In most cases stopping and restarting a defrag should have no
adverse effect
on the system.  The purpose of defrag. is to store files without
them being
scattered in small blocks or fragments of data across the disk, and
preferably files that would be used together, stored together. The idea
being the less the drive heads have to move to read the data, the
quicker
the read from disk.

However, when we adjust our systems we often change files that would
have
been stored in one place so they get scattered.

What's worse is when we install a file the system will naturally try
to write it to the first available space on the disk, if it can't
put all the file in the space available then it will move on to the
next available space
and continue there which is how we get file fragmentation. As it
does the
same with temporary files, you can see how easily it is for the
system to
get choked up with fragmented files and the more fragmentation there
is, the
more your drive heads have to jump about alll over the place to read
data
and consequently slowing your machine down.

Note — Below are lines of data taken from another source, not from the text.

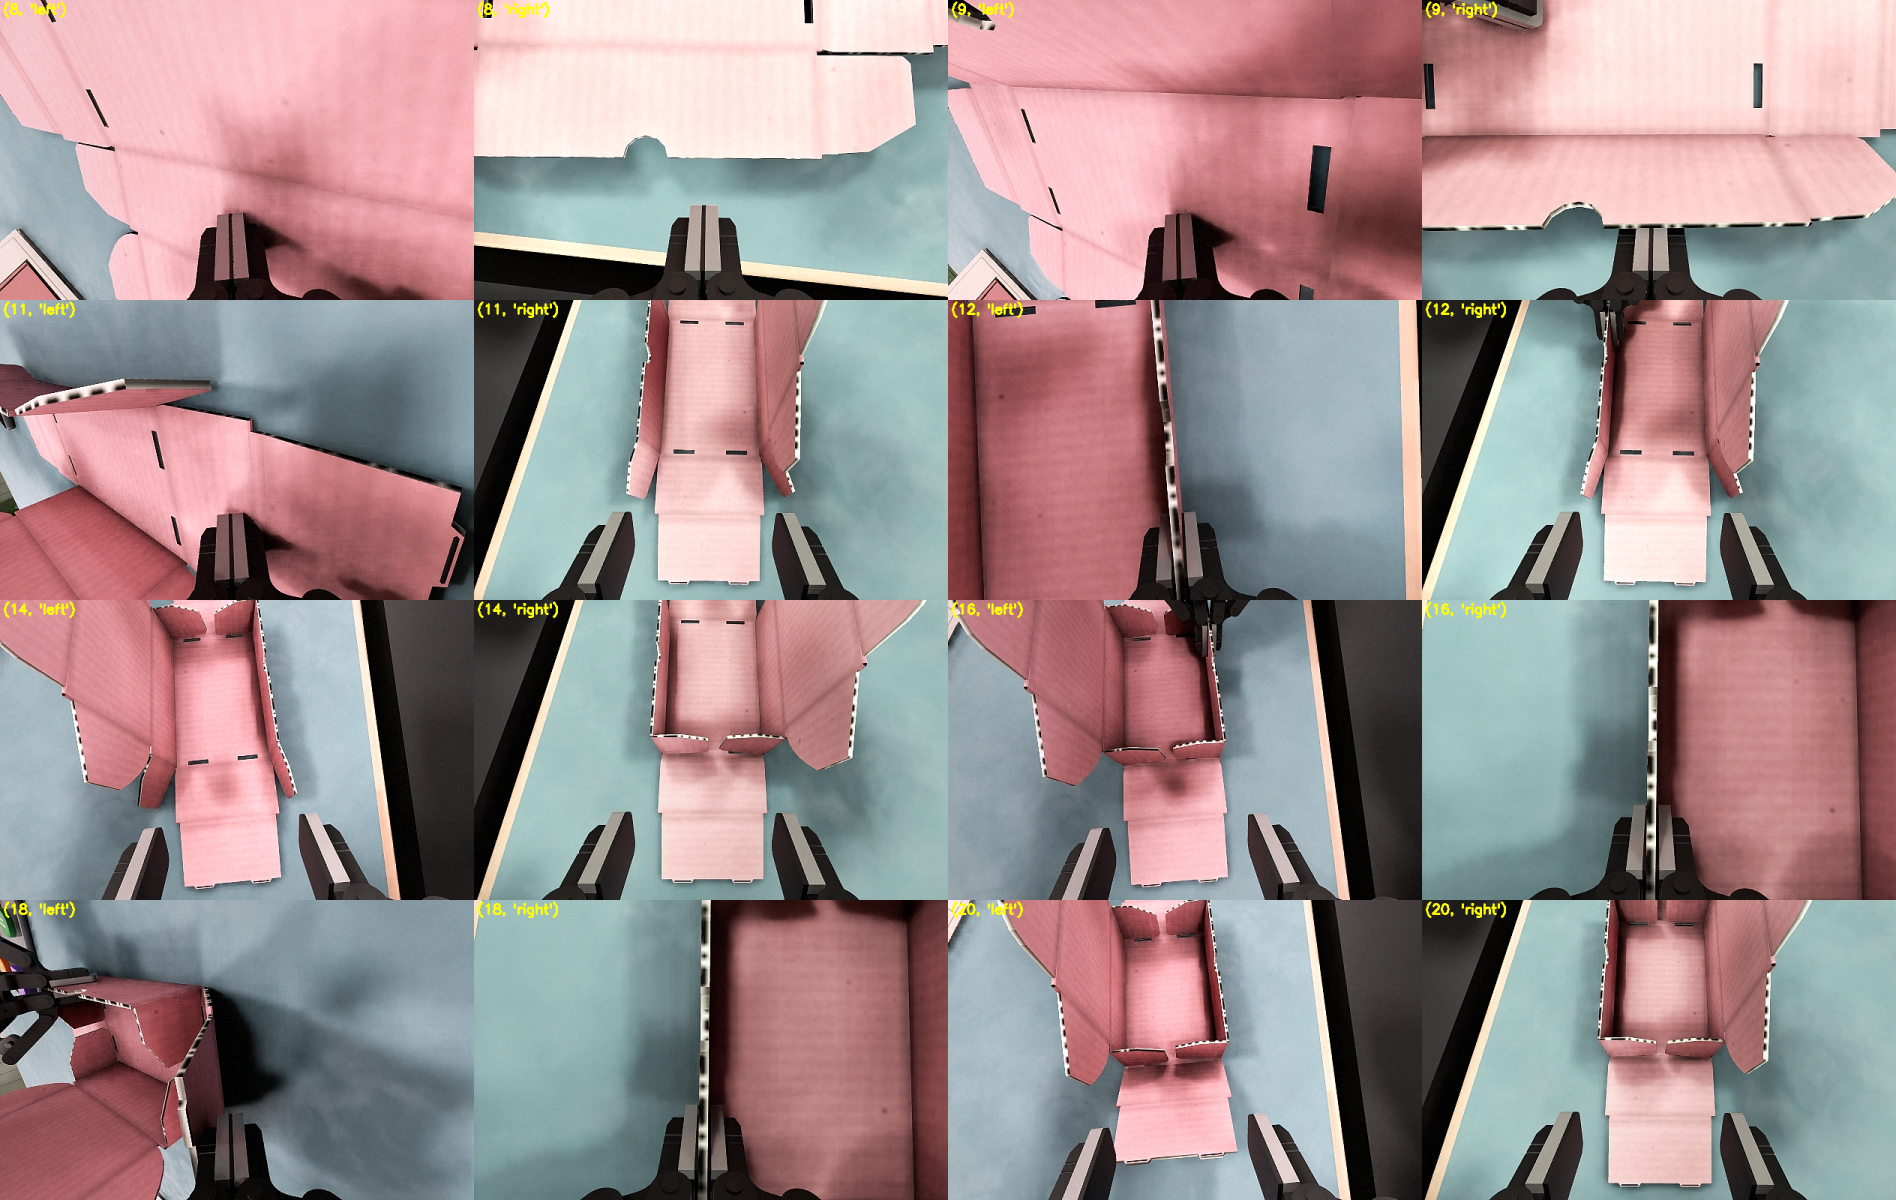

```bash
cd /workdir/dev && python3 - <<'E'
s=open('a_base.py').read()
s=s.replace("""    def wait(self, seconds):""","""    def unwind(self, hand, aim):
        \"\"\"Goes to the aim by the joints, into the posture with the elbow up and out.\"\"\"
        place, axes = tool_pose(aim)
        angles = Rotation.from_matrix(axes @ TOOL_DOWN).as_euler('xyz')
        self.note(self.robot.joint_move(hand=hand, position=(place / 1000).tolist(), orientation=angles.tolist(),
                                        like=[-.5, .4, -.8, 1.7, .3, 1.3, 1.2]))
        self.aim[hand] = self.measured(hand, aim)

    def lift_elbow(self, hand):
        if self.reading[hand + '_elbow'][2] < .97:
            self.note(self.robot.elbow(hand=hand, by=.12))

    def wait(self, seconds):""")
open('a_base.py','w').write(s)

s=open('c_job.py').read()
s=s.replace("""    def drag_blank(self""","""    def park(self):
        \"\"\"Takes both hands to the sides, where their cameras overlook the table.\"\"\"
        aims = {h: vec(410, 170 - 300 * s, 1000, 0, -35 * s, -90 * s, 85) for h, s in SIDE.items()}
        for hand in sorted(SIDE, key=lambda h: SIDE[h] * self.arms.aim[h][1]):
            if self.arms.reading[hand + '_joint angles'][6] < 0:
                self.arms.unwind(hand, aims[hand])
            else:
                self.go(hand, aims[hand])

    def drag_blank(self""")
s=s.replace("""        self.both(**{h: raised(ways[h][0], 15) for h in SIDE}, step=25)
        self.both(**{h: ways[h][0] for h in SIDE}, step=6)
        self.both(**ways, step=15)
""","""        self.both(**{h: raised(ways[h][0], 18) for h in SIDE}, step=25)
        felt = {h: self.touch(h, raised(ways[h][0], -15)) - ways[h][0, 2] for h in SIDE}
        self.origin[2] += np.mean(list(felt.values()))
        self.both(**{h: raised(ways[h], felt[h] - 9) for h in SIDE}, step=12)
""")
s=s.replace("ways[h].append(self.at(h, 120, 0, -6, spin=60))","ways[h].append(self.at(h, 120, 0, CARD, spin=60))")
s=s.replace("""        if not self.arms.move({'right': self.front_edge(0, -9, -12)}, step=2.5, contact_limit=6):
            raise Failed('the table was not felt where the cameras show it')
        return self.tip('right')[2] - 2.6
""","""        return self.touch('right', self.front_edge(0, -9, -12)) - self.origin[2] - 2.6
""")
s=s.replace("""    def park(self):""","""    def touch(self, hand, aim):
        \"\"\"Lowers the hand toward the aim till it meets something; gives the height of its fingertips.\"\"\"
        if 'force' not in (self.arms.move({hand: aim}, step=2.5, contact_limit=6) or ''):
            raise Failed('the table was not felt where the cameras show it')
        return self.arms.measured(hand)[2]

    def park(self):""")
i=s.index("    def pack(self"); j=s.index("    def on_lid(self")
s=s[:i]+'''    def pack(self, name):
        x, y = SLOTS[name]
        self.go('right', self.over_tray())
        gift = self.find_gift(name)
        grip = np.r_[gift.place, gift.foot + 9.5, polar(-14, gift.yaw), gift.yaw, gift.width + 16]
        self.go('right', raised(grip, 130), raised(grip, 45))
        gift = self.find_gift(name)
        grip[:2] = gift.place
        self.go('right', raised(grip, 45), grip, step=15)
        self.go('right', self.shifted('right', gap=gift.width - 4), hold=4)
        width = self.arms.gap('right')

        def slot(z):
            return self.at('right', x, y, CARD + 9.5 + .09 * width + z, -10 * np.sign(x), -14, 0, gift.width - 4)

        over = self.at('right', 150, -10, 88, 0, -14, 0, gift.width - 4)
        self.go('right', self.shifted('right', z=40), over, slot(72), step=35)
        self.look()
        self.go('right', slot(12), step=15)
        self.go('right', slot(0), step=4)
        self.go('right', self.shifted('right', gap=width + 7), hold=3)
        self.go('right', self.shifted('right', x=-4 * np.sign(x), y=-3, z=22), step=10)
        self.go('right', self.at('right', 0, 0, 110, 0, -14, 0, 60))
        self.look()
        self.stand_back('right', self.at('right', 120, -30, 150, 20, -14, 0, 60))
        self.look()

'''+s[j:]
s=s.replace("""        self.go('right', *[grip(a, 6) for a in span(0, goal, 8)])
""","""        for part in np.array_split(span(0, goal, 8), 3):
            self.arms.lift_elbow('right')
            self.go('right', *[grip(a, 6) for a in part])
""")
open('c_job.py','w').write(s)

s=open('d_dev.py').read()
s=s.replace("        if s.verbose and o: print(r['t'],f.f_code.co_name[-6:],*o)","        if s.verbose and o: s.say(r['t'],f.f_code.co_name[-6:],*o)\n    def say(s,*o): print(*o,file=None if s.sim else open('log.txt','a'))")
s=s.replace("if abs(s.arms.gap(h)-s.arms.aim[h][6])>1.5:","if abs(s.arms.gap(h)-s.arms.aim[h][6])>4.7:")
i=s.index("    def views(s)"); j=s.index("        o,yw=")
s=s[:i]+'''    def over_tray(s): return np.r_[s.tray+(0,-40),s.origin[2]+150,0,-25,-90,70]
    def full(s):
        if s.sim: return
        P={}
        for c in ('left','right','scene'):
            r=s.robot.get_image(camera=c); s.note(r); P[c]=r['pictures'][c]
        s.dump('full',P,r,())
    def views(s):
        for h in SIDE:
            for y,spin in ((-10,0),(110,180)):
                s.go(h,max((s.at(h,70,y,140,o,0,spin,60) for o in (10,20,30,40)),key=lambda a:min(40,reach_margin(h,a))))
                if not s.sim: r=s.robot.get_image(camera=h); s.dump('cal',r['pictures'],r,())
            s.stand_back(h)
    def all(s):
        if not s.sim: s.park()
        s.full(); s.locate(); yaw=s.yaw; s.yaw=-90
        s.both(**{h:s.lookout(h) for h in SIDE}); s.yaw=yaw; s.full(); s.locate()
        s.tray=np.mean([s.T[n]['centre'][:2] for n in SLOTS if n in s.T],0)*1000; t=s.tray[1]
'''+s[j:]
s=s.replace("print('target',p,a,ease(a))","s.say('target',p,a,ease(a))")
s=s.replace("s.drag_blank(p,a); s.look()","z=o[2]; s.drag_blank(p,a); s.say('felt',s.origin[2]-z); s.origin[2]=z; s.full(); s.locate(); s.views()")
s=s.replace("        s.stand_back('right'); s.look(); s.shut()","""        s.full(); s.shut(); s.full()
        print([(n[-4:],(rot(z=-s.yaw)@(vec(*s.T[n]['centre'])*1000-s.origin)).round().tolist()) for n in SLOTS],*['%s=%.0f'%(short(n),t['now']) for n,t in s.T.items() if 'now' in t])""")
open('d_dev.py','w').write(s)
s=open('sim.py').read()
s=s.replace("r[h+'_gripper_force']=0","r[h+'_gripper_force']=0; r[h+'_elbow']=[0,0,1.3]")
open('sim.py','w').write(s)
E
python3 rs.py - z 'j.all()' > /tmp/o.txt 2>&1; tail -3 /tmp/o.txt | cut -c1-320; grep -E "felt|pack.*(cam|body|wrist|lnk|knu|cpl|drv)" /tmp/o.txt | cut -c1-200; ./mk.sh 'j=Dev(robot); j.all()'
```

When you defrag., what you are doing is re-uniting all the scattered
bits of
files so they are in one contiguous place: Starting at the beginning
of the
disk, it will find all the fragmented parts of a file and copy them
to empty
space, usually at the end of the disk.  It will then do the same for
any
other files it needs to move to create a space big enough to write the
fragmented file back at the beginning of the disk but as one continuous
file.  It will keep doing this until all the files have been trated
the same
way.

If it's possible to without causing an issue, I start it defragging
over
night, stop it when you need to use the machine then re-commence
when not
needed until the job is complete.  I would then schedule an over-night
defrag. Once a week if you can.  This weekly defrag. shouldn't be
too bad
since it'll only have one weeks mayhem to tidy up after, the
majority of the
files should be OK.

I use a programme called O&O defrag. which has a stealth mode,if it
finds
excessive fragmentation, it will defrag in background.  This I find
extremely useful and allows me to not worry about defrag.  Though I
should
add that I fell foul of it not long ago as it was active when I did
a hard
reset and that's how I corrupted my C drive.  Having said that, I've
been
running it several years without a problem otherwise.

Hope that helps,

Paul

-----Original Message-----
From: jhb-bounce@xxxxxxxxxxxxx [mailto:jhb-bounce@xxxxxxxxxxxxx] On
Behalf
Of Peter Dodds
Sent: 02 January 2008 18:20
To: jhb@xxxxxxxxxxxxx
Cc: pdodds@xxxxxxxxxxxxx
Subject: [jhb] Re: Defrag


I've always assumed that if I stop it prematurely (which is quite
safe by
the way) it would start all over again when I restart it.  I had a
laptop
once that always restarted a defrag every 10 minutes or so because
"new data
has been written to disk".  I never found out what caused it and I
never
defragged that drive! (because I couldn't).